O rato roeu a roupa do rei do rato! Voltei menino. O mequetrefe ficou com a parte que o rato comeu. Não sabe de que e quem se trata e se soube, ao dar o sumiço da USP, fugiu com a parte podre da filosofia clássica alemã. Levou, enganado ou não, seu idealismo metafisico, o entulho da raspa do tacho. Enquanto eu entrei e saí de cabeça erguida da USP pela porta da frente, o pirata entrou e saiu pelas portas do fundo, repito, sem galhardia.
Então, como podemos chamar o indivíduo que faz péssimo jogo de palavras, usando a erva maldita, como se fosse solta no campus, alimentada pelo fértil pensamento criminoso da esquerda, contaminada pela ideologia alemã? Porém, não é essa “bíblia”, que comanda os novos vermelhos. O interesse é no fundo o sujo dinheiro. Sempre vem com uma face suja de sangue. O Reinaldo Azevedo escreve que: o narcotráfico na USP é controlado pela “IDEOLOGIA ALEMAMÃ e o MORRO DO ALEMÃO”. Vejam só: o CV – Comando Vermelho, carioca, agora liga-se umbilicalmente a Universidade de São Paulo, com o Morro do Alemão. O cara está maluco, está ferrado! Caiu agora na desgraça do PCC – Primeiro Comando da Capital, paulista da gema, que, segundo a própria Veja, é facção contrária. Agora, sim, você entrou em um fogo cruzado.
O que tem a ver o Libelu sem a calça? Não, não é delírio meu não, parece que quem fuma maconha é o algoz da sapientia! Ora, o meio universitário tem história com altos e baixos, mas sempre esteve presente na história, não apenas do Brasil. Sem ir muito longe, recordo-me de Getúlio Vargas, com os Sindicatos e as Universidades, os quais começaram com alguma liberdade, as manifestações. O “Onze de Agosto” é a data de comemoração da fundação dos cursos de Direito. A festa virou tradição, já quase esquecida, mas caiu na “galhofa” há muito tempo, com os estudantes fazendo o pendura.
Na campanha de “O Petróleo é Nosso” os estudantes foram importantes e se manifestaram de mãos dadas com militares e demais militantes da esquerda. Nas ditaduras, o campus era o termômetro e celeiro de militantes políticos. Durante a ditadura militar (1964/85), (combatida, segundo as palavras do “Rei da Libelu”, por ele , de forma aguerrida) os estudantes da USP, principalmente, em São Paulo deram seu sangue e a vida, inclusive, meu aluno, o DCE – Alexandre Vanucchi Leme.

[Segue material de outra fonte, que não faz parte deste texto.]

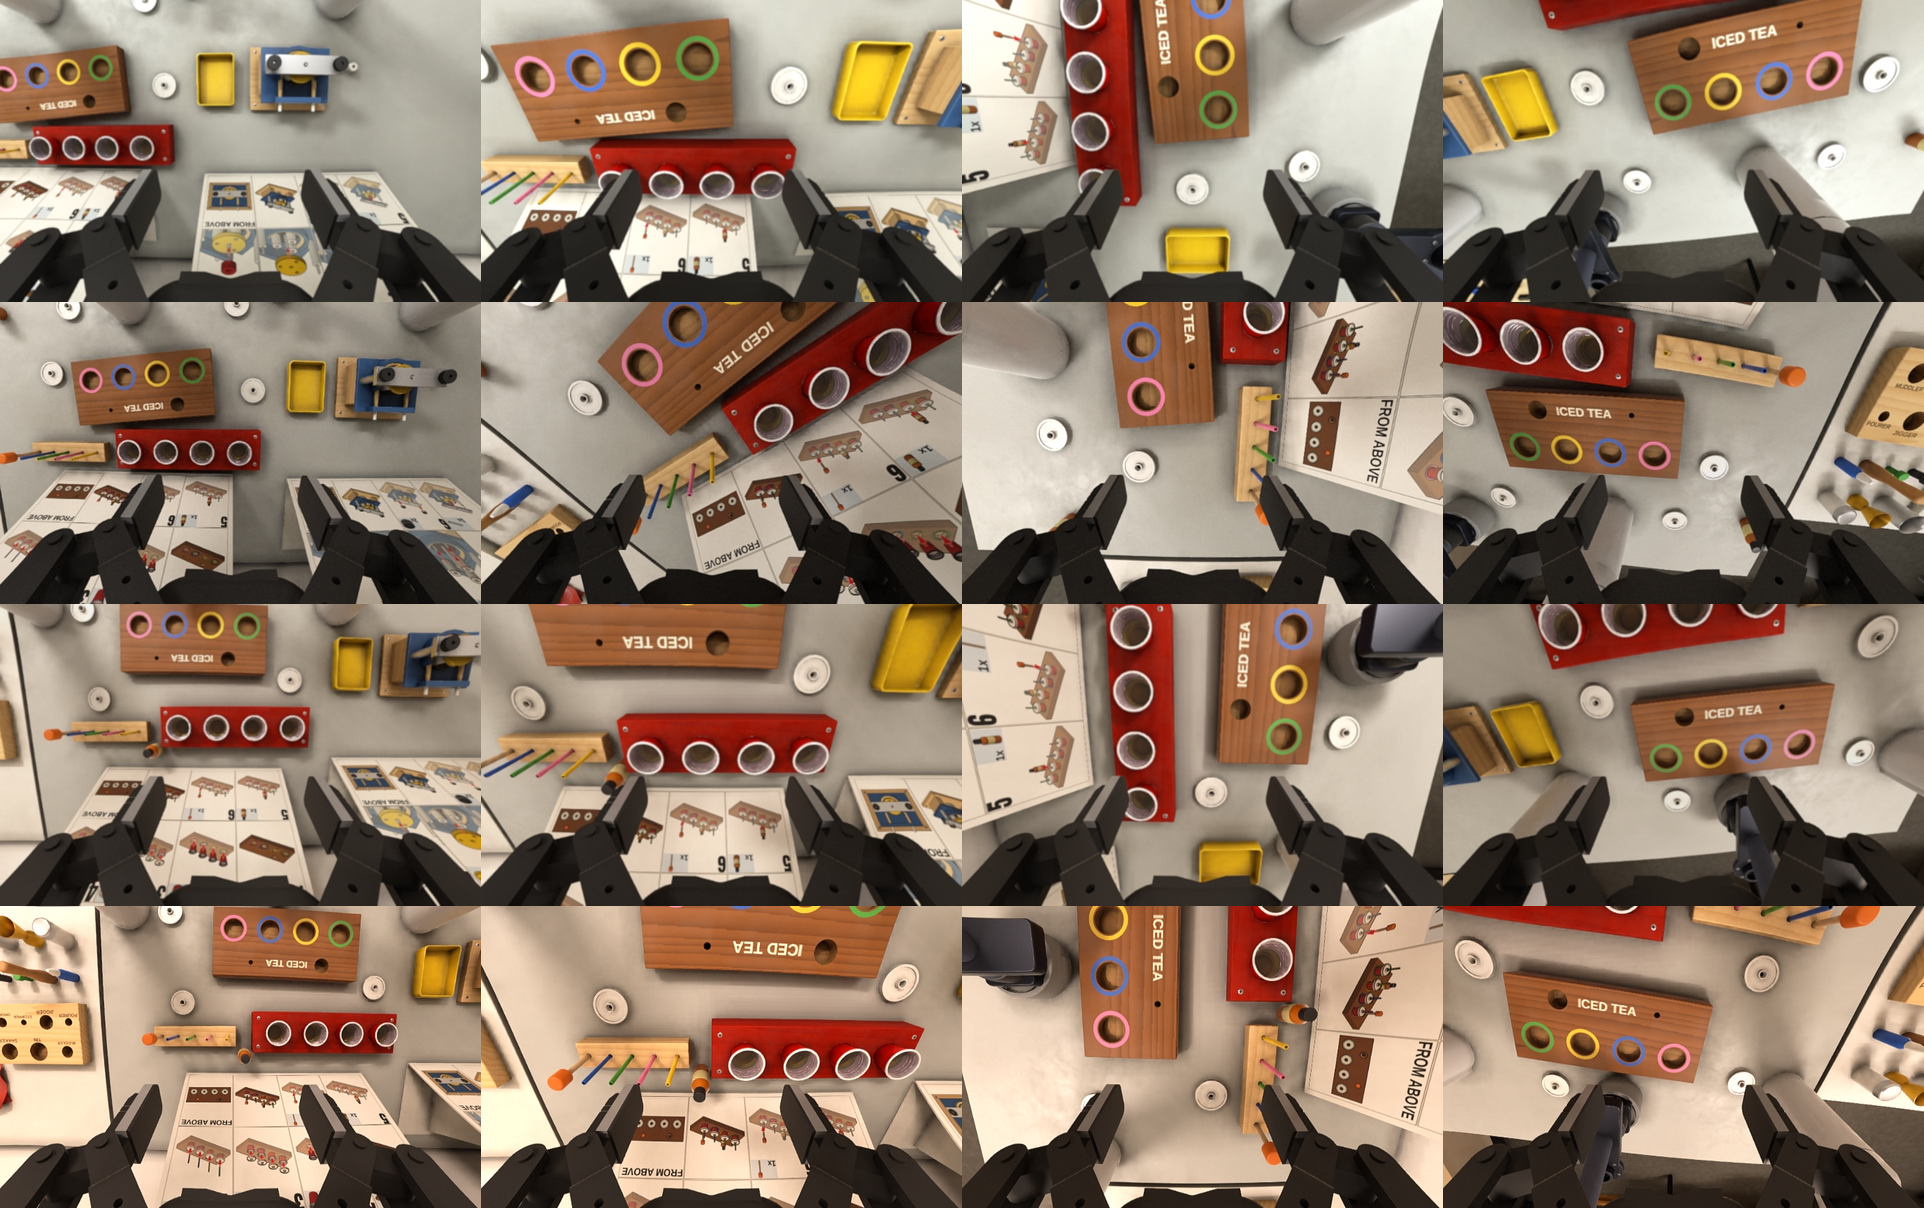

Reitero, o campus é um bom termômetro da evolução da água quente da sociedade, que não deve entrar em ebulição. Está em moda no mundo todo. Estudante, nem em 68 fez a Revolução no mundo. Apesar disso, ele começa o barulho e quando ganha as ruas complica para todos os lados. O caso dos estudantes (três) presos com maconha e soltos pela polícia militar (ostensiva na vigilância do campus e a par da ocupação da Faculdade e da Reitoria) e a prisão e indiciamento de 70 estudantes é um assunto sério demais e precisa ser analisado como tal. Mas nada melhor que o diálogo. Incomoda a insegurança, não apenas no campus, como também a polícia ostensiva para proteger a Universidade. Acredito que na democracia, respeitada a autonomia universitária, um plebiscito, com peso proporcional aos votantes, ou outro método justo, pode definir rapidamente a questão, evitando-se assim o impasse.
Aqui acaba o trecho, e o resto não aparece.